What will be the largest increase in asset value and unlock of profit generation?
Will it be 8+ million Tesla cars becoming robotaxi capable starting in June, 2025 and becoming fully deployed and authorized by the end of 2026.
Will it be thousands of Starlink satellites having 4G/5G direct to cellphone communication capability?
On March 7, 2025, the FCC authorized an 8X power increase authorization that allow spacex starlink direct to cellphone internet at 4G to 5G speeds. There is some physics and engineering that unpack what happened and how it works.
The STARLINK satellites have been testing text to cellphone for hurricane emergencies and with a global beta for T-mobile and other phone companies. In the second half of 2025 the voice and internet service will rollout. SpaceX already has 261 million potential customers from the 8 phone companies that have already signed up.
80-90% of cell towers will not be needed. Cellphone companies spend tens of billions on the capital and operating expenditures of cell towers.
Cell Tower Capital Expenditure (CapEx)
CapEx in telecom covers network infrastructure like towers, spectrum, and equipment. GSMA Intelligence forecasts mobile operators spending $1.5 trillion globally from 2023 to 2030 on CapEx, with over 75% tied to 5G. That’s roughly $190 billion annually over eight years. Historically, tower construction costs range from $200,000 to $275,000 per tower. If we assume 1 million towers exist and 60,000 new ones are needed (per IHS Group estimates for Africa alone), the replacement or new-build CapEx is significant but spread over decades.

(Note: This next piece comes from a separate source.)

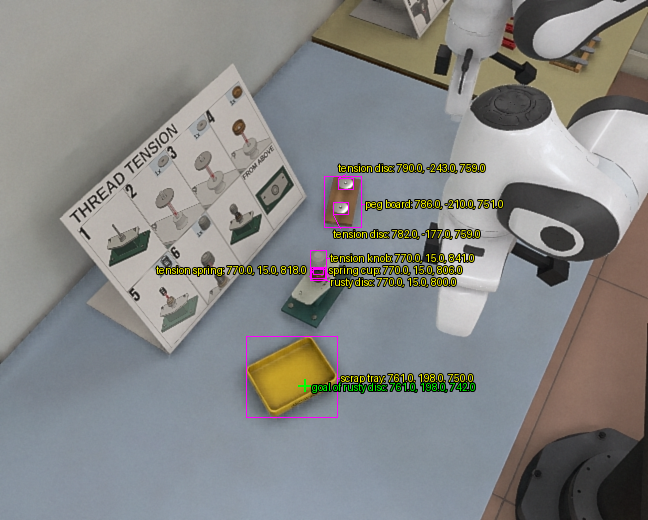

For tower-specific CapEx, major U.S. tower companies (e.g., American Tower, Crown Castle, SBA Communications) report annual CapEx of $1-2 billion each, totaling ~$5 billion for 150,000 U.S. towers. Extrapolating globally, for 1 million towers, tower companies might spend $30-40 billion annually on new builds, upgrades (e.g., 5G), and maintenance CapEx. Phone companies lease rather than build most towers, so their CapEx focuses on equipment and spectrum, not tower construction directly.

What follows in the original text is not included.